Глава IV. Политика и этика
«Для меня заниматься политикой означает ломать стену культурных предубеждений, которая нас окружает».
«Нужно, чтобы все поняли: писатель играет не более важную роль, чем продавец кокосов».

Всю свою бурную юность Пауло Коэльо был активным участником самых радикальных движений — даже «Битлз» казались ему консерваторами. Он всегда был радикалом. Мечтал об альтернативном обществе и погружался с головой в марксистские течения. Он всегда открыто заявлял о своих политических и этических взглядах как радикал, противостоящий системе, и дорого заплатил за это: ему пришлось пережить психиатрическую клинику, тюрьму, пытки.
А сейчас, когда он стал зрелым человеком, знаменитым на весь мир, человеком, которого любят сильные мира сего и которого обожают читатели, каковы его политические и этические взгляды?
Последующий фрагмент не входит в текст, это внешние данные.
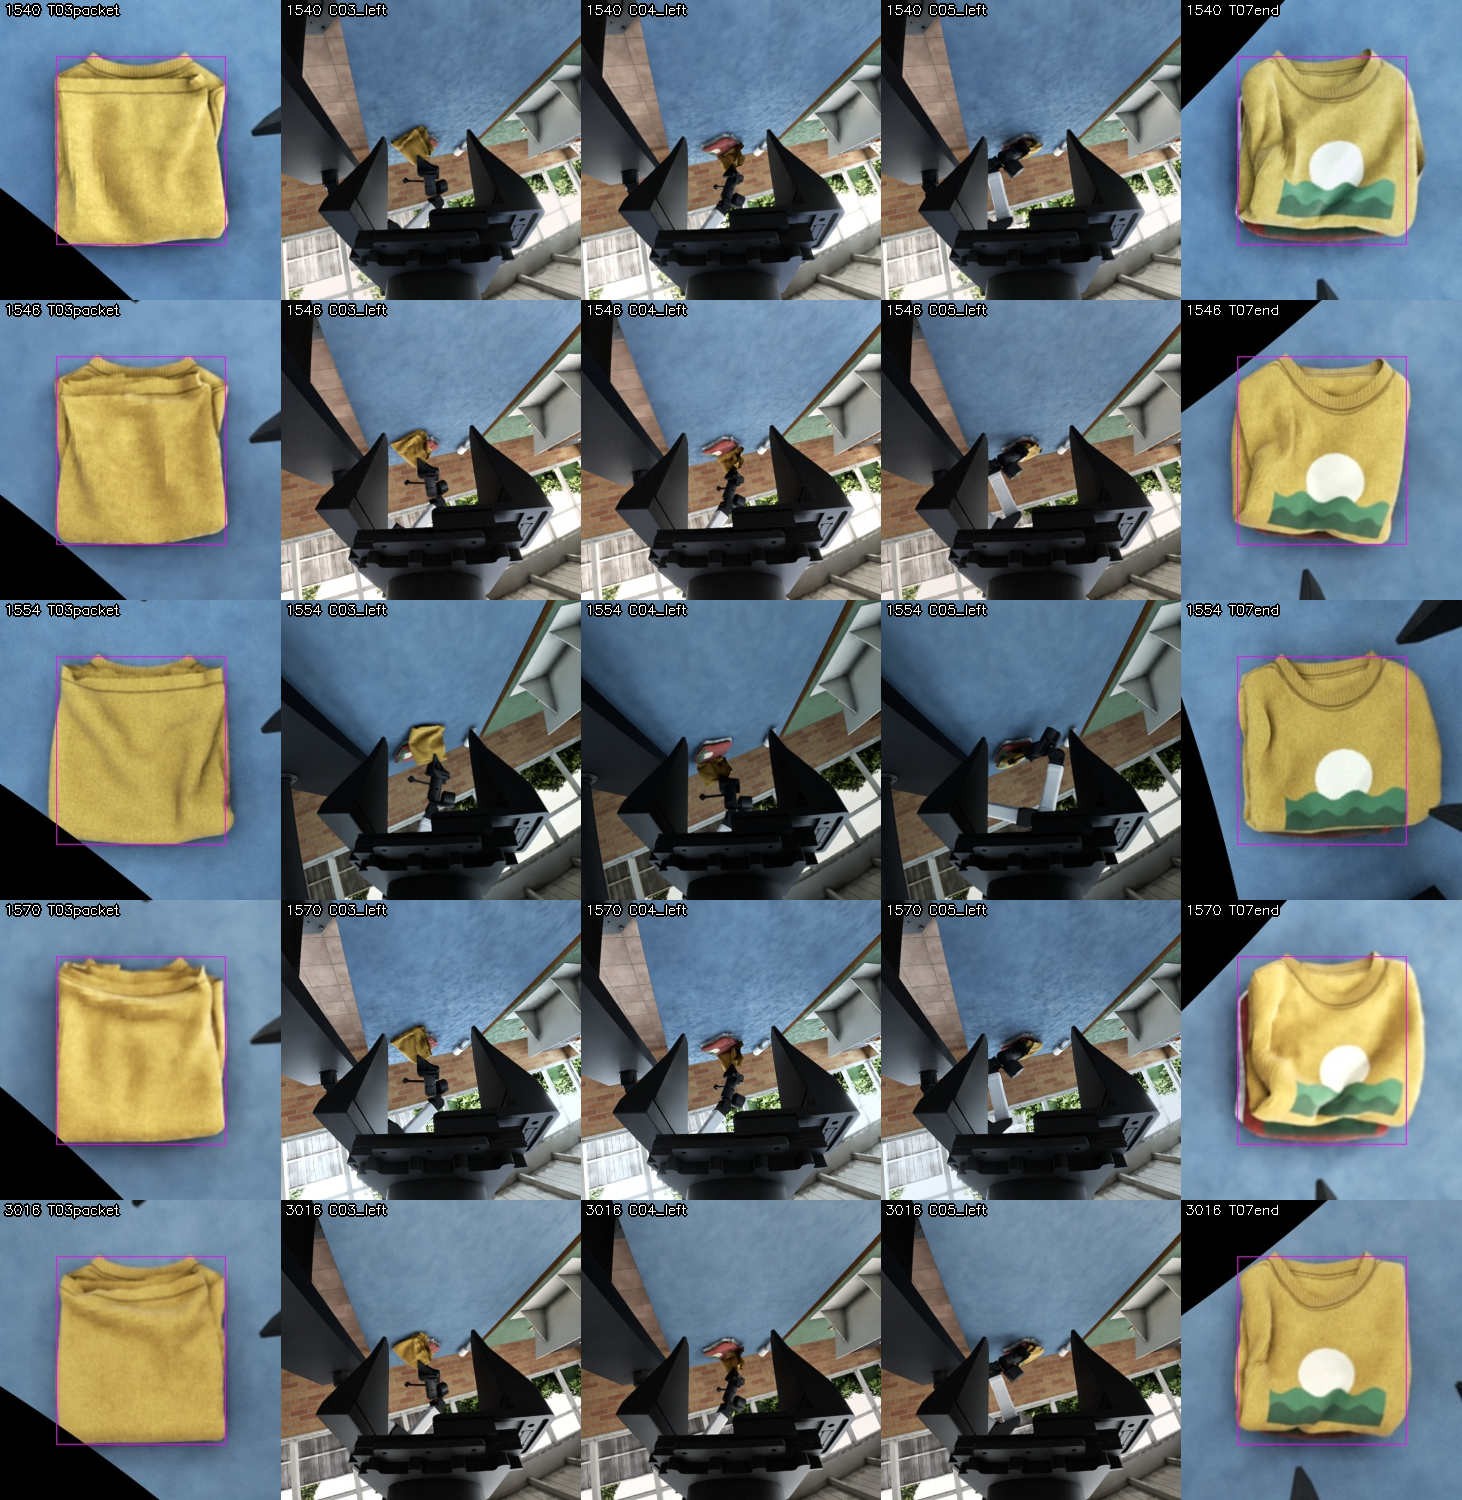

Он считает себя животным политическим, но при этом хочет держаться вдалеке от искушения примкнуть к какой-либо партии. В глубине души он, как и в юности, остался романтиком. Хочет верить, что глубокие духовные убеждения, любовь к тайне, терпимость и добрая магия, место для которой есть в жизни каждого, способны сделать наш мир менее несчастным, менее жестоким, наполнить его сбывающимися мечтами. Для этого, как он думает, посреди самого жестокого насилия и неутолимой жажды власти нужно постараться сохранить в себе слабого ребенка, спящего в каждом из нас и напоминающего об утерянной невинности.